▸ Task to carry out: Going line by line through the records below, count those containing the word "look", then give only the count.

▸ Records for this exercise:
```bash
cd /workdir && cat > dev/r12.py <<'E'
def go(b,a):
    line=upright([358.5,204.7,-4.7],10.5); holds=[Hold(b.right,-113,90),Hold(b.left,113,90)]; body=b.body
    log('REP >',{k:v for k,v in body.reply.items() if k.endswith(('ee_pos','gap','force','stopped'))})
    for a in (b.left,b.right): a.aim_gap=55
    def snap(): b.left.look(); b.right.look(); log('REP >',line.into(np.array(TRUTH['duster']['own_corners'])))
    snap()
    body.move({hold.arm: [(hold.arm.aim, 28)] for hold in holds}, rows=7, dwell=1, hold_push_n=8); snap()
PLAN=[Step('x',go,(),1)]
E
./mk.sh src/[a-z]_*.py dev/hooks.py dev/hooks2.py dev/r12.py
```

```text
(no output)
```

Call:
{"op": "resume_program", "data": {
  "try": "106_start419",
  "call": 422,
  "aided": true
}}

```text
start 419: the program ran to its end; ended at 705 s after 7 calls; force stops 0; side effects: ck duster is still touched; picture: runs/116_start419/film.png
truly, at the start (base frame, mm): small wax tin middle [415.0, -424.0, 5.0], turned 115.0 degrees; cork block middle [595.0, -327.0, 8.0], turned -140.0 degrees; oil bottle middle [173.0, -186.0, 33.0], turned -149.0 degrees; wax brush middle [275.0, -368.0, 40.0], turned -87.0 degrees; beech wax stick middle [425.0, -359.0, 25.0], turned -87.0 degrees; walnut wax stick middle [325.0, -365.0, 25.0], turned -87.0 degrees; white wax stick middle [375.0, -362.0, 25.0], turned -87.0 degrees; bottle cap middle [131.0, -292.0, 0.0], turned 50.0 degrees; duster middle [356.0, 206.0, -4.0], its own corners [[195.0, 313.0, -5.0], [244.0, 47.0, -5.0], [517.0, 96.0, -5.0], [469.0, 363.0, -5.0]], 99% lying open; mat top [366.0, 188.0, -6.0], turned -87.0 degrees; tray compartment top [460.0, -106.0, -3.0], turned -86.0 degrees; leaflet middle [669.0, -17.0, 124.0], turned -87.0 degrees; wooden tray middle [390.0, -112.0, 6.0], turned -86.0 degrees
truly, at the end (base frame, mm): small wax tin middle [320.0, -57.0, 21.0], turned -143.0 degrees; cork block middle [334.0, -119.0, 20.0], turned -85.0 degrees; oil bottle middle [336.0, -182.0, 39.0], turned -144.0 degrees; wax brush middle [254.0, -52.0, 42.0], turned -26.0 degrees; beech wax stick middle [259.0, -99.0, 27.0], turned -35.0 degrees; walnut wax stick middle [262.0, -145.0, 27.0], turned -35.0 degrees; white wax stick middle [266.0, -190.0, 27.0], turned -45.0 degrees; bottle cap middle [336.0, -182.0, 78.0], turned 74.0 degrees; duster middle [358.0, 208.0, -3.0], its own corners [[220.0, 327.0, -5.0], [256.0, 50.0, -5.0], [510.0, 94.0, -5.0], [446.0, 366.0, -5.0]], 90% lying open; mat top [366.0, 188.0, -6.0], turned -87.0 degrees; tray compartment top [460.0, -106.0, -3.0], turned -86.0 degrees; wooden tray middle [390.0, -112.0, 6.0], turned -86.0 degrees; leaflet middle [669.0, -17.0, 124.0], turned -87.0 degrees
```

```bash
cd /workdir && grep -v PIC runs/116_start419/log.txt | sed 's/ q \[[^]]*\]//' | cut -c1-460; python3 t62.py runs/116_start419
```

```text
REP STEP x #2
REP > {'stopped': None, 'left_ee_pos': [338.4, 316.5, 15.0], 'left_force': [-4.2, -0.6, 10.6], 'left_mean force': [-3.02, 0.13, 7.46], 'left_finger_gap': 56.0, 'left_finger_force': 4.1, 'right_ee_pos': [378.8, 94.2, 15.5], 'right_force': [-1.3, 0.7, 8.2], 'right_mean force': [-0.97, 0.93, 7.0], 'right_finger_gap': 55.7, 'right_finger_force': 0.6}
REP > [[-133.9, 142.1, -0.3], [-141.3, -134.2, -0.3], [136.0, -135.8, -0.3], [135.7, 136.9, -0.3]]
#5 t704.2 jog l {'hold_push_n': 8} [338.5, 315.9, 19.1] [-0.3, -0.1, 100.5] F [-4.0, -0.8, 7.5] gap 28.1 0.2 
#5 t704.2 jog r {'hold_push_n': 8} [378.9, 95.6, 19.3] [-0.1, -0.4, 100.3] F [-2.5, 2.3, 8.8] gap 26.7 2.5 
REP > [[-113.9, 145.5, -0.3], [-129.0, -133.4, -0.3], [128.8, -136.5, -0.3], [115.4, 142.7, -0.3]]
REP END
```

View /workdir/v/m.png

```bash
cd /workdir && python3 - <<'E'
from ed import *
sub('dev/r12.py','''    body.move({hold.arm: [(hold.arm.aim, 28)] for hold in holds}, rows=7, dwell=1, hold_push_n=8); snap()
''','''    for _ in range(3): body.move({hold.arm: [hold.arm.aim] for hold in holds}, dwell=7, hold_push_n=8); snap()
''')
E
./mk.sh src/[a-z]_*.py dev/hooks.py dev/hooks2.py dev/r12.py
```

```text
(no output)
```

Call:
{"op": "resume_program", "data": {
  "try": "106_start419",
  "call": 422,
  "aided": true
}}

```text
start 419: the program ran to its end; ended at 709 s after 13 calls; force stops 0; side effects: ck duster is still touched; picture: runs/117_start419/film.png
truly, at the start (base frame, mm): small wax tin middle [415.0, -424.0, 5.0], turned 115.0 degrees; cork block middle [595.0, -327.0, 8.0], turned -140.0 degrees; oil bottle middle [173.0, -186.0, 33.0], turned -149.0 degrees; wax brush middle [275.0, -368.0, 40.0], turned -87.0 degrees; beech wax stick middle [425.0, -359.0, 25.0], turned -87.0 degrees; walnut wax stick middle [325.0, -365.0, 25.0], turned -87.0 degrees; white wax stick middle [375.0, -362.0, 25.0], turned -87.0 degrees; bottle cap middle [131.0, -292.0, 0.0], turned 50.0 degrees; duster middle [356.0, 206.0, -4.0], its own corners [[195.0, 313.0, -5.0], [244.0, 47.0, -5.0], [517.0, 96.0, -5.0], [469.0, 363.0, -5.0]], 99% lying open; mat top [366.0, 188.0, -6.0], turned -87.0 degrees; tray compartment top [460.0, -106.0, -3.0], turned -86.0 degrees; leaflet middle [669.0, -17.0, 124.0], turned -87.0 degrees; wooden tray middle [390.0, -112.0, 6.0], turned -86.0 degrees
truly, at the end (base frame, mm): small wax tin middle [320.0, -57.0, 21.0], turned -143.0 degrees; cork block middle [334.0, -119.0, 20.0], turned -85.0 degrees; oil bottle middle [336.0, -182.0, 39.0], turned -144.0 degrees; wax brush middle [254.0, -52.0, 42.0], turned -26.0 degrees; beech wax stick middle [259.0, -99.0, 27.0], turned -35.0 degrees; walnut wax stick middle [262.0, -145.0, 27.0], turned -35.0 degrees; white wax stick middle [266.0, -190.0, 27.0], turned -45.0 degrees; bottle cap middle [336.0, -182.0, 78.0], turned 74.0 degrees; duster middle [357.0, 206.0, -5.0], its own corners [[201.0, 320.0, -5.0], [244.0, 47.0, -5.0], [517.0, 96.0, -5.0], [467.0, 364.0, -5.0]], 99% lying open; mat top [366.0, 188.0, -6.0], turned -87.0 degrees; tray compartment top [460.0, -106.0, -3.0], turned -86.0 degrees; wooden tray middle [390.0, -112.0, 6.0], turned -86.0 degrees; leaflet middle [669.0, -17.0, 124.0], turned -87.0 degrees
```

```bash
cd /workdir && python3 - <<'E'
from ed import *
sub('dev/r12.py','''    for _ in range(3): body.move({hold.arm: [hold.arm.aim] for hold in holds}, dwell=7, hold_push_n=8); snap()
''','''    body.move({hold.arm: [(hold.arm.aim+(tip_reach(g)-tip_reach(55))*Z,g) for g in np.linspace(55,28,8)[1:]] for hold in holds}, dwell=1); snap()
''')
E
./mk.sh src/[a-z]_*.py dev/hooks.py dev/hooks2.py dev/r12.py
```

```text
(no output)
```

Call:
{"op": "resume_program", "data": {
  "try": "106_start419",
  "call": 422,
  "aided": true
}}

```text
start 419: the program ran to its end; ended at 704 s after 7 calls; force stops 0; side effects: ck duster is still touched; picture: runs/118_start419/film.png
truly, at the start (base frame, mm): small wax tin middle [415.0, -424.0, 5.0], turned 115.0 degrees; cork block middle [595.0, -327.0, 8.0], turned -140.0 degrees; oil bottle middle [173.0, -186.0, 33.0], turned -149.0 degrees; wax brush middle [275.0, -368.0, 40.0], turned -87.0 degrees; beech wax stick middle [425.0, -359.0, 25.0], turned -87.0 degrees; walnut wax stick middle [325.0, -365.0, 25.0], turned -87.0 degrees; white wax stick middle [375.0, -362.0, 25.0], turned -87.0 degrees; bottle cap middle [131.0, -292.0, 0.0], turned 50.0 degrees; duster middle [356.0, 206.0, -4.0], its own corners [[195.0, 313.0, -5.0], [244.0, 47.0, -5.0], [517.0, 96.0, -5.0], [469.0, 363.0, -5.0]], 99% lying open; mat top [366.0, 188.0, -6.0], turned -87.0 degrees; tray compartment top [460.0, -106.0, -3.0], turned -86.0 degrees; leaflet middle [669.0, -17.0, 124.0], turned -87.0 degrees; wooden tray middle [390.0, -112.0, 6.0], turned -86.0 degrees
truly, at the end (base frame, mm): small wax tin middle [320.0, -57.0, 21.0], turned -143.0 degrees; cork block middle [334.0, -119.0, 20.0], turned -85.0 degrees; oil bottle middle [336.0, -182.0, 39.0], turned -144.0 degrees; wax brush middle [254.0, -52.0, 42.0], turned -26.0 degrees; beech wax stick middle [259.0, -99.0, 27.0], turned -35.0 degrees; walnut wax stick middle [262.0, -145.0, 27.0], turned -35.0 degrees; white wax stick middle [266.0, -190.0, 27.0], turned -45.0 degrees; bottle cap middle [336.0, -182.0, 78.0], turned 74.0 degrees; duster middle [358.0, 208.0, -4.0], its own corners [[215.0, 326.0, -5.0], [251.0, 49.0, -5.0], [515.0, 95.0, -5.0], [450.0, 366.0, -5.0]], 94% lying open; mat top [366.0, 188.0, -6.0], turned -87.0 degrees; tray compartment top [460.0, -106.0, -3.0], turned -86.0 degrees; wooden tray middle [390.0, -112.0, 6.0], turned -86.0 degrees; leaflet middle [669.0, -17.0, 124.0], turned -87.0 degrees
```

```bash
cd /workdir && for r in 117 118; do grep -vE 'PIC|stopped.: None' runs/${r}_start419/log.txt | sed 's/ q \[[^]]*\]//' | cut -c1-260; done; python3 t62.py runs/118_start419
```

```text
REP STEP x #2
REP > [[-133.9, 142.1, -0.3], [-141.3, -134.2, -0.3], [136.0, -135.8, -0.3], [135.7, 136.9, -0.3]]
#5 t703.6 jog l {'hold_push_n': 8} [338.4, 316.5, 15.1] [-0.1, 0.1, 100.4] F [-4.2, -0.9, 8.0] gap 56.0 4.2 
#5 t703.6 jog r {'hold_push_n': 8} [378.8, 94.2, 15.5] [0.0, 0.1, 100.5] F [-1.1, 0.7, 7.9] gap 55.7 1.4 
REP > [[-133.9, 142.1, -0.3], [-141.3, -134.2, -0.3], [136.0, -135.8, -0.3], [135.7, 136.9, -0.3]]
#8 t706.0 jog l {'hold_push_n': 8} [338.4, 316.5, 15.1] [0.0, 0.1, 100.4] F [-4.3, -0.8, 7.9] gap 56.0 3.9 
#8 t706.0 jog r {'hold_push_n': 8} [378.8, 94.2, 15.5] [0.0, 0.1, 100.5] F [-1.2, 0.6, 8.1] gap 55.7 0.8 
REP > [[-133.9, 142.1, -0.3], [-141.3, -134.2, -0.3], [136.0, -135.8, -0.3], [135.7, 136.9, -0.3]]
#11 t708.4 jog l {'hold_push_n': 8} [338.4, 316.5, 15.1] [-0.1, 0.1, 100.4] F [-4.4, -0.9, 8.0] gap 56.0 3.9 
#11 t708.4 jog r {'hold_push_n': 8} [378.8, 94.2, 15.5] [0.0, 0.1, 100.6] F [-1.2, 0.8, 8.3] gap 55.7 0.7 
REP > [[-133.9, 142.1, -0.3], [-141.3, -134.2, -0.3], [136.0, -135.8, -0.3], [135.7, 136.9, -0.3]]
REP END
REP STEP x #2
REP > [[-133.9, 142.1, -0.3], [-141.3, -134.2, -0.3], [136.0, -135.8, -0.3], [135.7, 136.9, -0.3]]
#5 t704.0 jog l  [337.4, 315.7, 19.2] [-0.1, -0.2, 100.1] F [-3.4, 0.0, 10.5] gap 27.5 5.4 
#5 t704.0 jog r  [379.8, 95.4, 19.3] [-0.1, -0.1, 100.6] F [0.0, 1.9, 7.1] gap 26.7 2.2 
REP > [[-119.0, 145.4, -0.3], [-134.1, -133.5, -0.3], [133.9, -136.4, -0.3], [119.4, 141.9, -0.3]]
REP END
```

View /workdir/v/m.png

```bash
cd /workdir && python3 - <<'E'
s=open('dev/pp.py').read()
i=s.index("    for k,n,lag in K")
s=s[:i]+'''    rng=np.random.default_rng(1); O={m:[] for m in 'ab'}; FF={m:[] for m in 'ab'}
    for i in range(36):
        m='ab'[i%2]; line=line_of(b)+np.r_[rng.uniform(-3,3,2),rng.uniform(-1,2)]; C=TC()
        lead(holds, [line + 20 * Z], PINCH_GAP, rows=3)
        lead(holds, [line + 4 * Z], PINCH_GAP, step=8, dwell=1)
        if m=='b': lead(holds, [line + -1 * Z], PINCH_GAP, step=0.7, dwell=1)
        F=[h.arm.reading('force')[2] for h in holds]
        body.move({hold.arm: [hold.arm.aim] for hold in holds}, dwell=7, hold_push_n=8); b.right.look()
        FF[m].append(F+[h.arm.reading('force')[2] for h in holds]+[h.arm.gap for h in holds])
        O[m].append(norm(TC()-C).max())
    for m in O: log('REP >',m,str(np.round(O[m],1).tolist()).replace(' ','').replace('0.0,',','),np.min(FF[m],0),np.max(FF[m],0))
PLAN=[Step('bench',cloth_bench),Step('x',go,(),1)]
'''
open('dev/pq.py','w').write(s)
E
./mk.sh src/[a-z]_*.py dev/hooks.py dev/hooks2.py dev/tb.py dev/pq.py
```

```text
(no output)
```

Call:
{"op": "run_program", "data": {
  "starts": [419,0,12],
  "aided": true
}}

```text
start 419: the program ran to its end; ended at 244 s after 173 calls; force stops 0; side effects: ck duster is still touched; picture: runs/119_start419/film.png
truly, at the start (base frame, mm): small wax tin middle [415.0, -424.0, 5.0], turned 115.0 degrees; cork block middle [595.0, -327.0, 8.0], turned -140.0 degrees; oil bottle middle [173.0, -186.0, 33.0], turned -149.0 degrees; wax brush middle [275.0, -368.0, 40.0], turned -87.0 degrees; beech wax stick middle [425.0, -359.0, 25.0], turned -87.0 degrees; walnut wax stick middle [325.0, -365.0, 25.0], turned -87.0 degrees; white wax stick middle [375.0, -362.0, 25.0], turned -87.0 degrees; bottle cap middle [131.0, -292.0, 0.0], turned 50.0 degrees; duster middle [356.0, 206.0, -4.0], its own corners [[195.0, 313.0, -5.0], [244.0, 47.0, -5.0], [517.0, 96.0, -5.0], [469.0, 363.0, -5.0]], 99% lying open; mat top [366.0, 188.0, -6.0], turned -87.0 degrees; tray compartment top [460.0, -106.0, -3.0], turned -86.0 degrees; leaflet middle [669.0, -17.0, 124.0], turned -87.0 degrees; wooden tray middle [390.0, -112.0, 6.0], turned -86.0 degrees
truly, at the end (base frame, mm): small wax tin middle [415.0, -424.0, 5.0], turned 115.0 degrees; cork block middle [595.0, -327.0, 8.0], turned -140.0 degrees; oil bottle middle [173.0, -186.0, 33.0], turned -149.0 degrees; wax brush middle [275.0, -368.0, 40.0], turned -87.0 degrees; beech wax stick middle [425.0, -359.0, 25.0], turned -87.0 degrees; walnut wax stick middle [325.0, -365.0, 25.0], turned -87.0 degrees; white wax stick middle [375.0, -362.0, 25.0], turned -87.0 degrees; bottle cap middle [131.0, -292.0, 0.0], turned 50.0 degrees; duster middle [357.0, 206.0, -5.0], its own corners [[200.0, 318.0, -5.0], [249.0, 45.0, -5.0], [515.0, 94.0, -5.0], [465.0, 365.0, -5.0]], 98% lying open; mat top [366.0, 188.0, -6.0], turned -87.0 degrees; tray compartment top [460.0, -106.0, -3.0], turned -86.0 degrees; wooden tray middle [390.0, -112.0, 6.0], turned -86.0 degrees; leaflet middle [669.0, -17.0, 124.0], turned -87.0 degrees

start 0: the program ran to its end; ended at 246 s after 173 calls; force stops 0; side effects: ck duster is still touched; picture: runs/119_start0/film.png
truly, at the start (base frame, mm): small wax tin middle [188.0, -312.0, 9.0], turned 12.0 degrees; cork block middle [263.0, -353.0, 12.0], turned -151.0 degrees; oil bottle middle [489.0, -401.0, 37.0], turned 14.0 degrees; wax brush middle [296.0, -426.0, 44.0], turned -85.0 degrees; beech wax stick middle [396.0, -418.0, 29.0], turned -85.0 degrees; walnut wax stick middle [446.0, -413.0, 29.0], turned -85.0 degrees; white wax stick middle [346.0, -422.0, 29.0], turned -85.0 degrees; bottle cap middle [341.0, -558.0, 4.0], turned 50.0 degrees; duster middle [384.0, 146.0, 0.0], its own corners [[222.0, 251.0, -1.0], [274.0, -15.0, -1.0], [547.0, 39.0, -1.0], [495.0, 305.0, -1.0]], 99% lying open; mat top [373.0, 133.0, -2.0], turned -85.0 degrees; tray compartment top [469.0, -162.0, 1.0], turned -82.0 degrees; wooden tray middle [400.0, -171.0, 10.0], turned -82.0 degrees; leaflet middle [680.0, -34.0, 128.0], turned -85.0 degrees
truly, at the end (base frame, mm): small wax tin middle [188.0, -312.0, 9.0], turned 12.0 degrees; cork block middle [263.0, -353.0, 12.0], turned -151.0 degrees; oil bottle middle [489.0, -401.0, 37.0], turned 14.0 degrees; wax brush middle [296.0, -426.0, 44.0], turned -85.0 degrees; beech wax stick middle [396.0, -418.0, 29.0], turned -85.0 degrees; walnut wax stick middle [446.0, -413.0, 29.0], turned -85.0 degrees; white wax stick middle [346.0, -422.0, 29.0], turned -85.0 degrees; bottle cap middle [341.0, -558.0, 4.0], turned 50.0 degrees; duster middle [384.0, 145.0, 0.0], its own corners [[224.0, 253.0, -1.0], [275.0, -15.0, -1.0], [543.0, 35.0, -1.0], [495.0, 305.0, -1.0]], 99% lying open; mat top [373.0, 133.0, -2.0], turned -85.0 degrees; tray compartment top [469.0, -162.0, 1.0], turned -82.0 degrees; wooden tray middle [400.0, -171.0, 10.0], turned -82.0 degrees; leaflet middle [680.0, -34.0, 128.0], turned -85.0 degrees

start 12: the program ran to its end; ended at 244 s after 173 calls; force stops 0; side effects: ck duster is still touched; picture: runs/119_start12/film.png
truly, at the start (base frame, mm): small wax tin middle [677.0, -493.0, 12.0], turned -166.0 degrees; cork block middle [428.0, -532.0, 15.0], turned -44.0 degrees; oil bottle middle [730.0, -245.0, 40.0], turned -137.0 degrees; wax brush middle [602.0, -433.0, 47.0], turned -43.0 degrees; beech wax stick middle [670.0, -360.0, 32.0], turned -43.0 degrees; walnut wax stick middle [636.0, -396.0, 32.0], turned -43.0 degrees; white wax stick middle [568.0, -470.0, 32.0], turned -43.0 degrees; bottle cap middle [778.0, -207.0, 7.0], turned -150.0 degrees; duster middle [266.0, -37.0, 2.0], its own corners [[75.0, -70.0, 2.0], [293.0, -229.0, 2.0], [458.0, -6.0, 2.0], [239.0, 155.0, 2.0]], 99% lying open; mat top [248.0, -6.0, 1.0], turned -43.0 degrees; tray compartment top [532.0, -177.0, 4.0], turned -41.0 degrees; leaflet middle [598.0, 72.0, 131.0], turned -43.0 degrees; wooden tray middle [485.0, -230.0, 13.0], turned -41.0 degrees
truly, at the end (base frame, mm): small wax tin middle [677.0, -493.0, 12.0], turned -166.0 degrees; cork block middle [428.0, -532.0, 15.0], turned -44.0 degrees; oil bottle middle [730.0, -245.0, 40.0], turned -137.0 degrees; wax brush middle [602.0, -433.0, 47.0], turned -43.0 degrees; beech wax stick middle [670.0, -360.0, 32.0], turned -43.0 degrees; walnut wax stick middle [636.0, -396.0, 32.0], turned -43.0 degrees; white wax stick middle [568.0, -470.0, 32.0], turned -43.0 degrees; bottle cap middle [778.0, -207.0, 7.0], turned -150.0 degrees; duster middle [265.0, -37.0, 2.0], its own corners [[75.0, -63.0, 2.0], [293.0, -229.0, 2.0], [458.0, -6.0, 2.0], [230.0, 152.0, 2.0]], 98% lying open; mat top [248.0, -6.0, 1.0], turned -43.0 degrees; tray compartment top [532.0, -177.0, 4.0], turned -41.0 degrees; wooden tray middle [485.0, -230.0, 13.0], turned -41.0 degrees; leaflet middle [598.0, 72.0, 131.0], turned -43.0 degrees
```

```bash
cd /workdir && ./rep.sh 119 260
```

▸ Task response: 2